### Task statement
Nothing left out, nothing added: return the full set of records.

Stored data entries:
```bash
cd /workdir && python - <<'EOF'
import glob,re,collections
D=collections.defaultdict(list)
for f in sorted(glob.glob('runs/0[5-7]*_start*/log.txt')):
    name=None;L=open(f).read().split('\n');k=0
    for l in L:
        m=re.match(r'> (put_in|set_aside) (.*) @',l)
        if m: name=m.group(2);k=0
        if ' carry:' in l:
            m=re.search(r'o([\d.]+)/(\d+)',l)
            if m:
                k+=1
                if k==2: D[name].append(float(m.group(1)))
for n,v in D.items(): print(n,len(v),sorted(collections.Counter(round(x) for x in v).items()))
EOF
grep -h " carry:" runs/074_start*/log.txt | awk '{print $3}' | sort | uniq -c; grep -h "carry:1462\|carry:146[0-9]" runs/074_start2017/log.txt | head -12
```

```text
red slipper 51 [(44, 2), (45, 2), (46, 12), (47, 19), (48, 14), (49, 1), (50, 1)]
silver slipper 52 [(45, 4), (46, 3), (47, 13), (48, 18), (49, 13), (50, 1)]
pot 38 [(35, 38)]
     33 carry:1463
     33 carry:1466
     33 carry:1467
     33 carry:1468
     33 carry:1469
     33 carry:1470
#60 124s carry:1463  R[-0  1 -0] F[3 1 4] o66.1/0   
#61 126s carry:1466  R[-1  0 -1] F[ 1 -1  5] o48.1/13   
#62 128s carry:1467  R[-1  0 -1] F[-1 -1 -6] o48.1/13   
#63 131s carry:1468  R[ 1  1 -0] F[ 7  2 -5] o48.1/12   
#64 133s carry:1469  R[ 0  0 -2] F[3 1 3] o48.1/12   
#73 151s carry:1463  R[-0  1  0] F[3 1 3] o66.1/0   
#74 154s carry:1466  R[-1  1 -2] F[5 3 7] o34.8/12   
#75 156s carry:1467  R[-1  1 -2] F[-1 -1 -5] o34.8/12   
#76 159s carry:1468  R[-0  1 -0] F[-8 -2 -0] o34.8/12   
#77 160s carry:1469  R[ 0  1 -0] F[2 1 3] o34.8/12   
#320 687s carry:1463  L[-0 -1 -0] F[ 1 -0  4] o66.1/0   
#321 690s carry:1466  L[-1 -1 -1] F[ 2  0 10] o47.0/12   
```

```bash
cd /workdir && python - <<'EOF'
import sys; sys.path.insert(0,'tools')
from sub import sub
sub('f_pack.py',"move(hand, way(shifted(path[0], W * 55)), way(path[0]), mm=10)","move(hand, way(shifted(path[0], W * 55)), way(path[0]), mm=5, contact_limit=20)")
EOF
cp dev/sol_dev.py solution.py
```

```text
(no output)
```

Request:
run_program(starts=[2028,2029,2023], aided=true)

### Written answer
```bash
cd /workdir && python - <<'EOF'
import glob,re,collections
D=collections.defaultdict(list)
for f in sorted(glob.glob('runs/0[5-7]*_start*/log.txt')):
    name=None;L=open(f).read().split('\n');k=0
    for l in L:
        m=re.match(r'> (put_in|set_aside) (.*) @',l)
        if m: name=m.group(2);k=0
        if ' carry:' in l:
            m=re.search(r'o([\d.]+)/(\d+)',l)
            if m:
                k+=1
                if k==2: D[name].append(float(m.group(1)))
for n,v in D.items(): print(n,len(v),sorted(collections.Counter(round(x) for x in v).items()))
EOF
grep -h " carry:" runs/074_start*/log.txt | awk '{print $3}' | sort | uniq -c; grep -h "carry:1462\|carry:146[0-9]" runs/074_start2017/log.txt | head -12
```

```text
red slipper 51 [(44, 2), (45, 2), (46, 12), (47, 19), (48, 14), (49, 1), (50, 1)]
silver slipper 52 [(45, 4), (46, 3), (47, 13), (48, 18), (49, 13), (50, 1)]
pot 38 [(35, 38)]
     33 carry:1463
     33 carry:1466
     33 carry:1467
     33 carry:1468
     33 carry:1469
     33 carry:1470
#60 124s carry:1463  R[-0  1 -0] F[3 1 4] o66.1/0   
#61 126s carry:1466  R[-1  0 -1] F[ 1 -1  5] o48.1/13   
#62 128s carry:1467  R[-1  0 -1] F[-1 -1 -6] o48.1/13   
#63 131s carry:1468  R[ 1  1 -0] F[ 7  2 -5] o48.1/12   
#64 133s carry:1469  R[ 0  0 -2] F[3 1 3] o48.1/12   
#73 151s carry:1463  R[-0  1  0] F[3 1 3] o66.1/0   
#74 154s carry:1466  R[-1  1 -2] F[5 3 7] o34.8/12   
#75 156s carry:1467  R[-1  1 -2] F[-1 -1 -5] o34.8/12   
#76 159s carry:1468  R[-0  1 -0] F[-8 -2 -0] o34.8/12   
#77 160s carry:1469  R[ 0  1 -0] F[2 1 3] o34.8/12   
#320 687s carry:1463  L[-0 -1 -0] F[ 1 -0  4] o66.1/0   
#321 690s carry:1466  L[-1 -1 -1] F[ 2  0 10] o47.0/12   
```

```bash
cd /workdir && python - <<'EOF'
import sys; sys.path.insert(0,'tools')
from sub import sub
sub('f_pack.py',"move(hand, way(shifted(path[0], W * 55)), way(path[0]), mm=10)","move(hand, way(shifted(path[0], W * 55)), way(path[0]), mm=5, contact_limit=20)")
EOF
cp dev/sol_dev.py solution.py
```

```text
(no output)
```

Request:
run_program(starts=[2028,2029,2023], aided=true)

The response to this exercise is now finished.